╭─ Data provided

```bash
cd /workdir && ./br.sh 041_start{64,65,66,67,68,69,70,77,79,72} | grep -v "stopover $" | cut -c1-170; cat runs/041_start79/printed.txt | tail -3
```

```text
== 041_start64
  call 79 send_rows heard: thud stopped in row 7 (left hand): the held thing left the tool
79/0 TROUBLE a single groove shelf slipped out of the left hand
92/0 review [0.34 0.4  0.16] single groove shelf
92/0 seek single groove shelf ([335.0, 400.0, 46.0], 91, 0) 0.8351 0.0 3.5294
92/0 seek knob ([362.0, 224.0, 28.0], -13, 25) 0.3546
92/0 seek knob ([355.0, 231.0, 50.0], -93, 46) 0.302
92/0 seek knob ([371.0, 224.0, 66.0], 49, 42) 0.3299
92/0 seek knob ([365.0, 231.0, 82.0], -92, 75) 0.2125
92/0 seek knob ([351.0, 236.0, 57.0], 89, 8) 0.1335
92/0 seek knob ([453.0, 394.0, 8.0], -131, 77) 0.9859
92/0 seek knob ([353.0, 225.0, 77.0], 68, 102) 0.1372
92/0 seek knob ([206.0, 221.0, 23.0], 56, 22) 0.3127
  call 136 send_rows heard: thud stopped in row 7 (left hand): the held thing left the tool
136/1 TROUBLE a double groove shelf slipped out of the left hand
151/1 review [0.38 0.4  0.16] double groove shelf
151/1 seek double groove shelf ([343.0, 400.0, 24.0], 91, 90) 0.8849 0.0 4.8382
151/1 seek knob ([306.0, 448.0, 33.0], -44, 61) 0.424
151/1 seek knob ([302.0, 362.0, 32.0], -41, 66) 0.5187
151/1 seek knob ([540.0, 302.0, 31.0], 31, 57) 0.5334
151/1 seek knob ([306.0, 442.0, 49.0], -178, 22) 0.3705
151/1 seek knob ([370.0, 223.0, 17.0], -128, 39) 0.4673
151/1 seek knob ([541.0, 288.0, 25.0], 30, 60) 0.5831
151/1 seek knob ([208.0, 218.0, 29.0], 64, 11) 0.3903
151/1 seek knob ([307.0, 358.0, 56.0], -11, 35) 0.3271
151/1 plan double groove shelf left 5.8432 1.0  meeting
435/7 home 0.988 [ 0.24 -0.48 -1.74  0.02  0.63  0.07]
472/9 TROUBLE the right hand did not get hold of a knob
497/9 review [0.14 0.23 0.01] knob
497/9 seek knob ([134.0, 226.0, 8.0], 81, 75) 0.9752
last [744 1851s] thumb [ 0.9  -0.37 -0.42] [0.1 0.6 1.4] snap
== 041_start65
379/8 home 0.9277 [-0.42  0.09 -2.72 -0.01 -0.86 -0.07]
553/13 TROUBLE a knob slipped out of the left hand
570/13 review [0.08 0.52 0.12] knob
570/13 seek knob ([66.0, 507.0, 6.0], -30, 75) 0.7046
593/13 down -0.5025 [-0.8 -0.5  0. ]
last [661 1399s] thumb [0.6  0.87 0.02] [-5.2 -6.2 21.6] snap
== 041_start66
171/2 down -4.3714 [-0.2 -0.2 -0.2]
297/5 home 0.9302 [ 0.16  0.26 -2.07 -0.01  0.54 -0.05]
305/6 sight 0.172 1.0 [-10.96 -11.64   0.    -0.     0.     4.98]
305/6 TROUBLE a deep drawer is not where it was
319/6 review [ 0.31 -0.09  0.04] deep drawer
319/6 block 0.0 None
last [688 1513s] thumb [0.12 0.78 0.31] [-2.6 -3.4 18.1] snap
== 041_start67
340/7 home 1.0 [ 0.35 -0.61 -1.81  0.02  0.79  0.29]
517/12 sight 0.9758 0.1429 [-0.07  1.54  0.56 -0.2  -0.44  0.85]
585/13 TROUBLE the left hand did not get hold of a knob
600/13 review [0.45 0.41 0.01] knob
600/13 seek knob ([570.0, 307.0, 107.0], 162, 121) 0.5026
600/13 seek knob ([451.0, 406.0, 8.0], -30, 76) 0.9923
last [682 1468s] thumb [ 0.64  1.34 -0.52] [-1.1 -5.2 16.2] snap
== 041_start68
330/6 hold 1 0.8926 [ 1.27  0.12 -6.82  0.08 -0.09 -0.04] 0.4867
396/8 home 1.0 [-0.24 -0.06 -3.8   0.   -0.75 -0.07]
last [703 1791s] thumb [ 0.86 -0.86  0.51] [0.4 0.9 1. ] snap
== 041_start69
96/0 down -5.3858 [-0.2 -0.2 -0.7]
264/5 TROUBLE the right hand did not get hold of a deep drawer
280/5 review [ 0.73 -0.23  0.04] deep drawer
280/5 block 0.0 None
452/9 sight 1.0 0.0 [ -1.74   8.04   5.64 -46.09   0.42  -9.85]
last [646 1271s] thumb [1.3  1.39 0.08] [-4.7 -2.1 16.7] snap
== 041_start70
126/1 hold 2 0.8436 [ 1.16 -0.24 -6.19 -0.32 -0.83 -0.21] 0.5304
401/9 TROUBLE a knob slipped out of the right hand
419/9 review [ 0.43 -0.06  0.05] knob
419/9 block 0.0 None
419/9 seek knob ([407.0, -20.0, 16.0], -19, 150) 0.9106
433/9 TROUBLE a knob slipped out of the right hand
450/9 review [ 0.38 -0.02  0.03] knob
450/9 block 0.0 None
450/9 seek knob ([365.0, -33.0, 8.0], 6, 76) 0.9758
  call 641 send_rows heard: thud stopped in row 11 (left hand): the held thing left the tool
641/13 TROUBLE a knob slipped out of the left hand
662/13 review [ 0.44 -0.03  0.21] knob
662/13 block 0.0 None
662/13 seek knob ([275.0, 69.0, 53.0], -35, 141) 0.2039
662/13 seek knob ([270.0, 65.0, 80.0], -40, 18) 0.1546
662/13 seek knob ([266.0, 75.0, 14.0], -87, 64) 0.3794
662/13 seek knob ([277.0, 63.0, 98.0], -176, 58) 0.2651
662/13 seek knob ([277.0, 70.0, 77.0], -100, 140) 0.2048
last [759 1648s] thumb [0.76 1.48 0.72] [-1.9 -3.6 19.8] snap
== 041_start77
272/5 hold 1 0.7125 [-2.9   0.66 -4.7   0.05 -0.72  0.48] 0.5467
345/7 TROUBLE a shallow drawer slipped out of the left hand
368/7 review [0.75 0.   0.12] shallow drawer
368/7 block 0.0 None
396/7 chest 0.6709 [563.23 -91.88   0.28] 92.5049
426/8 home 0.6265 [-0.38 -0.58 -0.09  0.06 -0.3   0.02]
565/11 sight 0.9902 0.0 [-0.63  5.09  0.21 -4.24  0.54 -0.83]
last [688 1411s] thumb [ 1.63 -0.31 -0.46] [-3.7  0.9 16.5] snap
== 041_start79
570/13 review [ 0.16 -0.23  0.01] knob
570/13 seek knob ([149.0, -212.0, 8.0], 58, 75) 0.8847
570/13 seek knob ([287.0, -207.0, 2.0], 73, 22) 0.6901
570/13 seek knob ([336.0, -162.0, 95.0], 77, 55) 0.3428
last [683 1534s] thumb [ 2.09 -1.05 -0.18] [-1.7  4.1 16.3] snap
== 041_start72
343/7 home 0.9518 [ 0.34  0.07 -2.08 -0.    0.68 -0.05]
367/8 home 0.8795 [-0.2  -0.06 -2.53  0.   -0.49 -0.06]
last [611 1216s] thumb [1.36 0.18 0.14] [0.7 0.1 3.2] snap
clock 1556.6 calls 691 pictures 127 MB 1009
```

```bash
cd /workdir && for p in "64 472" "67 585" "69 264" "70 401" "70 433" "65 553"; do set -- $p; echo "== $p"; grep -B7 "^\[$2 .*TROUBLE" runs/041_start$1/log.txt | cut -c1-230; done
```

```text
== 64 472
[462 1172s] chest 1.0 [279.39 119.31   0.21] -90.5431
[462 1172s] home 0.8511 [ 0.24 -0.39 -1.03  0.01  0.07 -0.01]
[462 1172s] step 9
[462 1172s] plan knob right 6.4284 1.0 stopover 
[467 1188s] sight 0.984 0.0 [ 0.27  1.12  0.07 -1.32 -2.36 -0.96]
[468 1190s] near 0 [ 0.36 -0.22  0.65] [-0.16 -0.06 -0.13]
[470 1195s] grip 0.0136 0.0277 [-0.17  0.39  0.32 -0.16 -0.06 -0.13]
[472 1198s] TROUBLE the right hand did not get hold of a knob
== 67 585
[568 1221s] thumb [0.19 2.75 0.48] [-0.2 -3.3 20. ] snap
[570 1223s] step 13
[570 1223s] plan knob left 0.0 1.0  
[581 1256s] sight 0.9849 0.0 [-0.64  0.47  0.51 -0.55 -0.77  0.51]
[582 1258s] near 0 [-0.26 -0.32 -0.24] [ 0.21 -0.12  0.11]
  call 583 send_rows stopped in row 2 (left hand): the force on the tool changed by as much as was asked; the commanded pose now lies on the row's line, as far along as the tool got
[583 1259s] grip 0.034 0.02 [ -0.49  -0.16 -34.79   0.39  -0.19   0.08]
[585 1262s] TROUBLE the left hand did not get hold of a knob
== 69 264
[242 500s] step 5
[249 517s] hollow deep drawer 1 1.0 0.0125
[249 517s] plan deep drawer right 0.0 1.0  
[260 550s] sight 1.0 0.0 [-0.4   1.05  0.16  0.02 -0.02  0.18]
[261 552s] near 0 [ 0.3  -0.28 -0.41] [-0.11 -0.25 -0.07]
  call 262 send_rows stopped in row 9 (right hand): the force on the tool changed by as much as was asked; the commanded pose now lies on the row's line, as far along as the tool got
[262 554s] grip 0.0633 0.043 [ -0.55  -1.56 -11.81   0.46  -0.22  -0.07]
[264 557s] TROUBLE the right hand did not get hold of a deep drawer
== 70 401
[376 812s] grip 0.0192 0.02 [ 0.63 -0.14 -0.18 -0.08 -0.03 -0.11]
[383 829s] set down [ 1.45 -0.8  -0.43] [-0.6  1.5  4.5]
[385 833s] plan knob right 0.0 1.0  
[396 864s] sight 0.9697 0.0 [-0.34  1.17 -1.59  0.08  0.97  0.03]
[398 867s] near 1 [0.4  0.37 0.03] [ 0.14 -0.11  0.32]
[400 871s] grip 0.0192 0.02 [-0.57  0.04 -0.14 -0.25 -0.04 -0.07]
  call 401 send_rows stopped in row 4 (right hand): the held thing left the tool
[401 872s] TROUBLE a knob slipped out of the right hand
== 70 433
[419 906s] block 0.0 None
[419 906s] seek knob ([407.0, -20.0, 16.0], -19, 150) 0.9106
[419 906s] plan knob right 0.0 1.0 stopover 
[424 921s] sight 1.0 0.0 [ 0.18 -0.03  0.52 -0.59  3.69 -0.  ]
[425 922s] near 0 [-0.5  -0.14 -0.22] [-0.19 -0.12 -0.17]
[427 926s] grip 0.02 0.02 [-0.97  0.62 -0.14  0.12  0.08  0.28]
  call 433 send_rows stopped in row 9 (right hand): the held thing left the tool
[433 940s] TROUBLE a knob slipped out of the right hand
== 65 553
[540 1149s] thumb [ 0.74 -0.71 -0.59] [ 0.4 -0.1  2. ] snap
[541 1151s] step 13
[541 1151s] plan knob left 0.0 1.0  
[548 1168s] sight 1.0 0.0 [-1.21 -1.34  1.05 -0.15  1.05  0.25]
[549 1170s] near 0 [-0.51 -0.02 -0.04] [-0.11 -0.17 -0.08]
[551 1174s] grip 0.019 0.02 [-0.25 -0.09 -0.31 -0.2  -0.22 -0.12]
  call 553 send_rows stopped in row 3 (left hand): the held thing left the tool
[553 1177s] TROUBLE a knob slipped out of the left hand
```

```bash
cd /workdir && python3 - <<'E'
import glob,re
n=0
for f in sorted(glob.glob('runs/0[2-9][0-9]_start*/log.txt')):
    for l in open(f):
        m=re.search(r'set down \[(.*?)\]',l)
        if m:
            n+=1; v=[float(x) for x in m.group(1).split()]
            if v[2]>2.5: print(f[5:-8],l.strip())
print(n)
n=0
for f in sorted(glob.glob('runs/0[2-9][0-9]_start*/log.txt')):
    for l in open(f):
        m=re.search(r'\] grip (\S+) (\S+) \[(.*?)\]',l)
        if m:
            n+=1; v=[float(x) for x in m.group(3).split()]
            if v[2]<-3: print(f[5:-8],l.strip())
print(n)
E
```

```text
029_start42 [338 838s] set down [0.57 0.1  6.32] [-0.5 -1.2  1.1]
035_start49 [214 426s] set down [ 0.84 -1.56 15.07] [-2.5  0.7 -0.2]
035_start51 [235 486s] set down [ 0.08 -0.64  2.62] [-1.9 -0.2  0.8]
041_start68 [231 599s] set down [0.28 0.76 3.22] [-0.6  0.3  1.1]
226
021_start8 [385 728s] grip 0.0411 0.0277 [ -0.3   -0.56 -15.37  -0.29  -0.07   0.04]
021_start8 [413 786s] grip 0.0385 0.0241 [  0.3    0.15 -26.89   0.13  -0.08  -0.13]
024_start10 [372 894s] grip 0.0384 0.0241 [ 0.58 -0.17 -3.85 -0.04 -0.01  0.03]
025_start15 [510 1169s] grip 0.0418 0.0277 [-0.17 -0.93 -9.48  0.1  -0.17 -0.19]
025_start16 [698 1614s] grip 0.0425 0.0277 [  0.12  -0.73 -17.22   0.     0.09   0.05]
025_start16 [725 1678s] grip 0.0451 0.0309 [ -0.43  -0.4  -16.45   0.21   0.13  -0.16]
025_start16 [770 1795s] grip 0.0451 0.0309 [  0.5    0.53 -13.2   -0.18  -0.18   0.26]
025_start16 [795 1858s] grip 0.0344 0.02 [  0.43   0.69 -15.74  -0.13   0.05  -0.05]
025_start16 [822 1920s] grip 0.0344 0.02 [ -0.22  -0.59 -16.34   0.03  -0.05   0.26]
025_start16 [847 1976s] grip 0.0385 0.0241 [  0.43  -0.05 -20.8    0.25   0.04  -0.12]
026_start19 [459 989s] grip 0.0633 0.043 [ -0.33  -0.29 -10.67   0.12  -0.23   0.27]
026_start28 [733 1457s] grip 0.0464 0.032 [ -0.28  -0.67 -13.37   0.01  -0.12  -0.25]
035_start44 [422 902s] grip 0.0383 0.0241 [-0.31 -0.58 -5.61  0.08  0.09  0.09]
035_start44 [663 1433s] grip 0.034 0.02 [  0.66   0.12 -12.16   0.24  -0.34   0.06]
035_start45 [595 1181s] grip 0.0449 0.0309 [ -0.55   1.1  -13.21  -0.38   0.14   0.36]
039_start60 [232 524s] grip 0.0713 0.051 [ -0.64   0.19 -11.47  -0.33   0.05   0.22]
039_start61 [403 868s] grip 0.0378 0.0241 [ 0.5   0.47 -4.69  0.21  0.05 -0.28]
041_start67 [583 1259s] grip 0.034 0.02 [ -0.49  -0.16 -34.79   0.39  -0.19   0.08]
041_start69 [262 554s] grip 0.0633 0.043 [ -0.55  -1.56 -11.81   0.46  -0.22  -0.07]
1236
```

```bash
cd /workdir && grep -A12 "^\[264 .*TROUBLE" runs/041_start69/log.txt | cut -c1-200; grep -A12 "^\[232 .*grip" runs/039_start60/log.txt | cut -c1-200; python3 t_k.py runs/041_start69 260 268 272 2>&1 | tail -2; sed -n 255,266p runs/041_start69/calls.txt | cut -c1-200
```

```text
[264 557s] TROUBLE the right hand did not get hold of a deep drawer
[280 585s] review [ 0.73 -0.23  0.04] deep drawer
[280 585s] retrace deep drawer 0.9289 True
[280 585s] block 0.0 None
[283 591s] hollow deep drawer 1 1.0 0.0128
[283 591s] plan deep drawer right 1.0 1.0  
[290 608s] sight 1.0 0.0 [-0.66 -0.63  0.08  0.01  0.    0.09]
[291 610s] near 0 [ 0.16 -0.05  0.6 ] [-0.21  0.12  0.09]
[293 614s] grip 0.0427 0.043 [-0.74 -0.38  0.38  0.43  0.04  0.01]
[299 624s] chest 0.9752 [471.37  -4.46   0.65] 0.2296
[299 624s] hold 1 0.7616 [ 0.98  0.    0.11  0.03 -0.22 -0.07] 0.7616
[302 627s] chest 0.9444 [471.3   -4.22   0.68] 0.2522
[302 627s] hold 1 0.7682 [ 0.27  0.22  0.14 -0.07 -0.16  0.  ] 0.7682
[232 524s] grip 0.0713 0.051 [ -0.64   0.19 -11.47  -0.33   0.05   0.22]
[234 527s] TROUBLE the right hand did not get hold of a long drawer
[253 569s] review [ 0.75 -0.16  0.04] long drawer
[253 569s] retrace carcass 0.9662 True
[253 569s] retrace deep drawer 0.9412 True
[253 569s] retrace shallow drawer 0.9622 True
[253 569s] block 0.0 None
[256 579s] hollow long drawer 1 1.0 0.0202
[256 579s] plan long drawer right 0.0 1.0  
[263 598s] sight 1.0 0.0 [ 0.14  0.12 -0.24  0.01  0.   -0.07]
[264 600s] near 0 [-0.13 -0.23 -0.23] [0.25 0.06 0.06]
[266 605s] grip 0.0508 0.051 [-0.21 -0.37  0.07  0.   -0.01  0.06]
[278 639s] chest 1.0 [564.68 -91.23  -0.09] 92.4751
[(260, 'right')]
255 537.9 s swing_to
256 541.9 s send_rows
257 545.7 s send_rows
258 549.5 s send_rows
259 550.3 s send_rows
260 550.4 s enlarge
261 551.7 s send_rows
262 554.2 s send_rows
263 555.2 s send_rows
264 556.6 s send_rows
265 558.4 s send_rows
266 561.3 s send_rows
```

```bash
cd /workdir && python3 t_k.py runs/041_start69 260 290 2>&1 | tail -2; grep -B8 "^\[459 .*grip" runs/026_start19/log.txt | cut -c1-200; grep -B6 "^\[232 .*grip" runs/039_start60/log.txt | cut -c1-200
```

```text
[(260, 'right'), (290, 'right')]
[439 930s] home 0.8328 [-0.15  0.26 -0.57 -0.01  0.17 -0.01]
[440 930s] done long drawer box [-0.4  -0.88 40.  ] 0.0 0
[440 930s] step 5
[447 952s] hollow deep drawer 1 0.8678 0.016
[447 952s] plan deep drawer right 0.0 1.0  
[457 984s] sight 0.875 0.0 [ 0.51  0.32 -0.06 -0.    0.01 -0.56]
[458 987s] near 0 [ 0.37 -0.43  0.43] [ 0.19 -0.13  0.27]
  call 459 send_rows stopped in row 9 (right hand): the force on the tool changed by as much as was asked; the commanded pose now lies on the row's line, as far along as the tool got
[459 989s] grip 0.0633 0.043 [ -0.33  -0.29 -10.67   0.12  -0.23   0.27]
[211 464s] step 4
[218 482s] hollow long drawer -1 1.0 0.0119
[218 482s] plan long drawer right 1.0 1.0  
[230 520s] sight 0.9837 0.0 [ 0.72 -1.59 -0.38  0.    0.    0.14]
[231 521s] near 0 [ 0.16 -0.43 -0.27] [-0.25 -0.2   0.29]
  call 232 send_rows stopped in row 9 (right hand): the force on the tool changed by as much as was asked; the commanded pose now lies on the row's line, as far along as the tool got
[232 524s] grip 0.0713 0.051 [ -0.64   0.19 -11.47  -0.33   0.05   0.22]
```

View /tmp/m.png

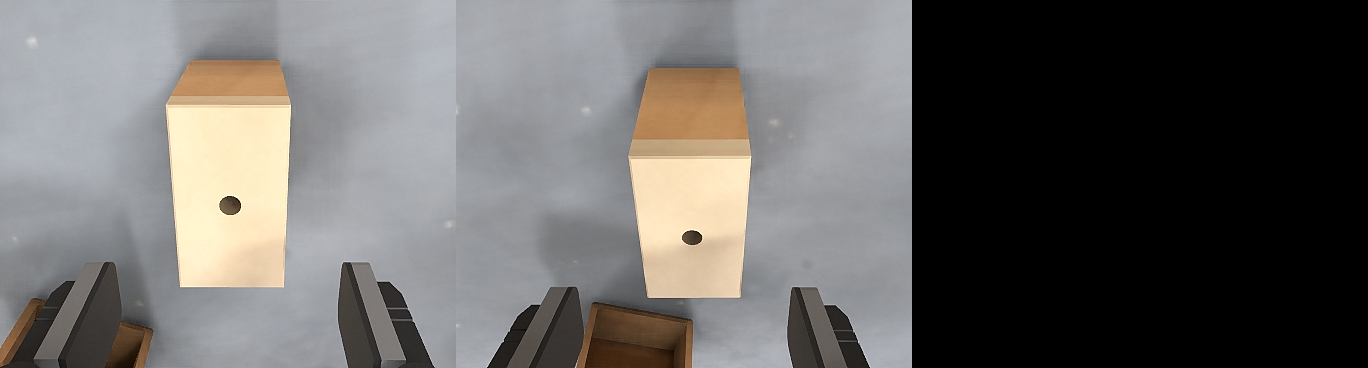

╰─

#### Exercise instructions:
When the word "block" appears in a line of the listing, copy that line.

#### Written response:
319/6 block 0.0 None
280/5 block 0.0 None
419/9 block 0.0 None
450/9 block 0.0 None
662/13 block 0.0 None
368/7 block 0.0 None
[419 906s] block 0.0 None
[280 585s] block 0.0 None
[253 569s] block 0.0 None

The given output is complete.